For a party trying to repair its reputation, wouldn’t a reasonable first step involve looking for 2028 candidates who weren’t promoting the greatest whoppers of 2024? — paragraphs 4–5

This is Pre-Emptive Legitimacy Withdrawal operating through Multiple Audience Targeting (WSJ §A.3). Freeman quotes Newsom’s June 2024 MSNBC defense not to engage the substantive claim Newsom was making, but to construct a purity test. The pivot to “greatest whoppers of 2024” performs Frame-Engineered Relabeling (WSJ §A.1): it collapses a contested political defense into an admitted lie, converting disagreement into complicity. The donor-class payoff is immediate — the 2028 field is narrowed without the donor class having to defend the narrowing on openly partisan grounds. The “party trying to repair its reputation” frame is just moral justification (Bandura: moral justification) for the apparatus to dictate the Democratic primary from the pages of the Journal. It is a con.

Despite the heartbreaking end to his 2025 season, this competitor resolved to work even harder and after practicing his spelling for five hours a day, here’s how his 2026 season worked out: — paragraph 6

This is the Palate Cleanser as Conscience-Soothe — the emotional alibi that sanitizes the preceding hit. The spelling-bee vignette is not a break from the purge operation; it is the sermon’s structural requirement. The juxtaposition of a child’s innocent grit against the alleged corruption of the Democratic elite lets the donor-class reader walk away feeling uplifted after consenting to the disqualification machine. That uplift retroactively sanctifies the cruelty. We drafted these palate-cleansers for exactly this purpose: the reader remembers the warm feeling, not the apparatus that produced it.

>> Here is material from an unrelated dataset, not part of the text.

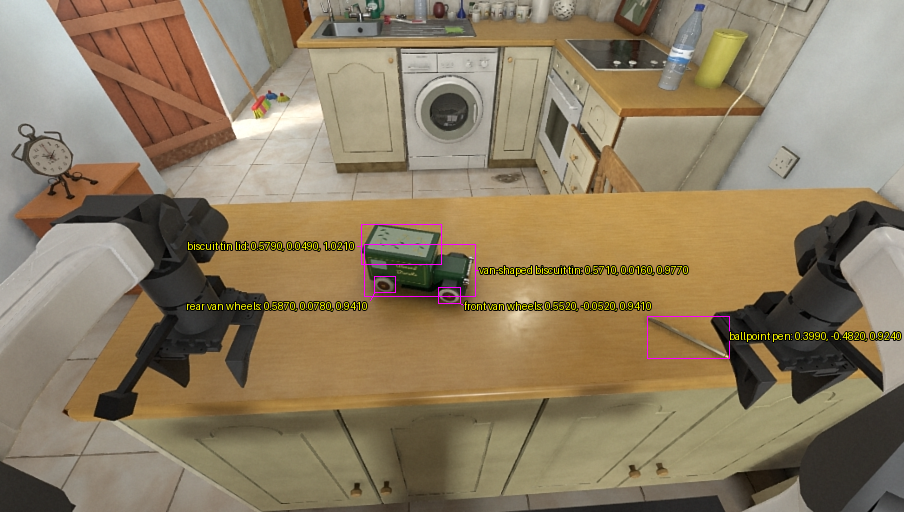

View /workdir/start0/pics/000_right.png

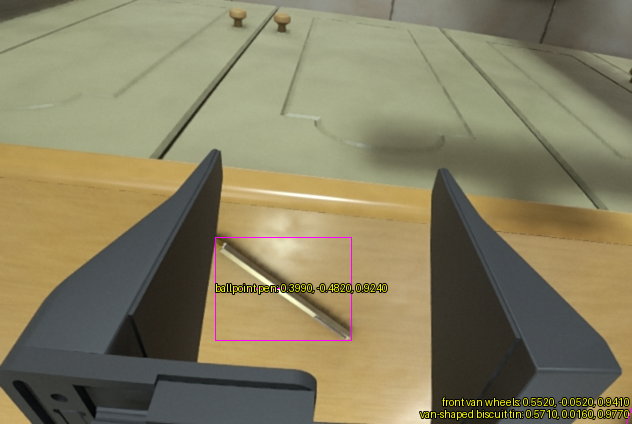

It is a scam.

James Freeman is the co-author of “The Cost: Trump, China and American Revival” and also the co-author of “Borrowed Time: Two Centuries of Booms, Busts and Bailouts at Citi.” — closing bio

The Credential Display — Institutional Alibi. Freeman’s biography seals the confidence operation. The Yale degree and Fox Nation hosting credit convert the preceding purge into official institutional content; the reader is told the author is one of us, therefore the disqualification is legitimate. The Dow Jones imprimatur lends the weight of the financial press to a partisan screening test. It is the seal on the confidence trick.

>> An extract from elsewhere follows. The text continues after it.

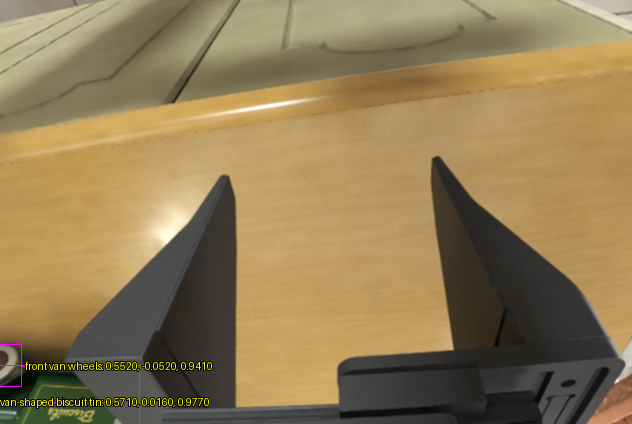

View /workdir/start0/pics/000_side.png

Here is the forced label: Freeman’s column is not about civic duty or democratic accountability. It is a donor-class insurance policy. The donor class wants a 2028 field stripped of anyone who ever defended Biden’s capacity, because a weakened opposition is good business for the people who own the policy. Freeman runs the machine for them, and he runs it under the protection of the Journal’s masthead, calling the purge a defense of democracy and the silence a repair of reputation. The face in the mirror is not the anonymous swamp-dwellers; it is the apparatus that built the test, wrote the questions, and scored the answers before the exam began. We know the product because we built versions of the machine. The product is a pre-emptive disqualification racket, dressed in the language of the republic. It is a donor-class purge wearing a civic-duty mask, engineered so the reader feels righteous about handing the election away.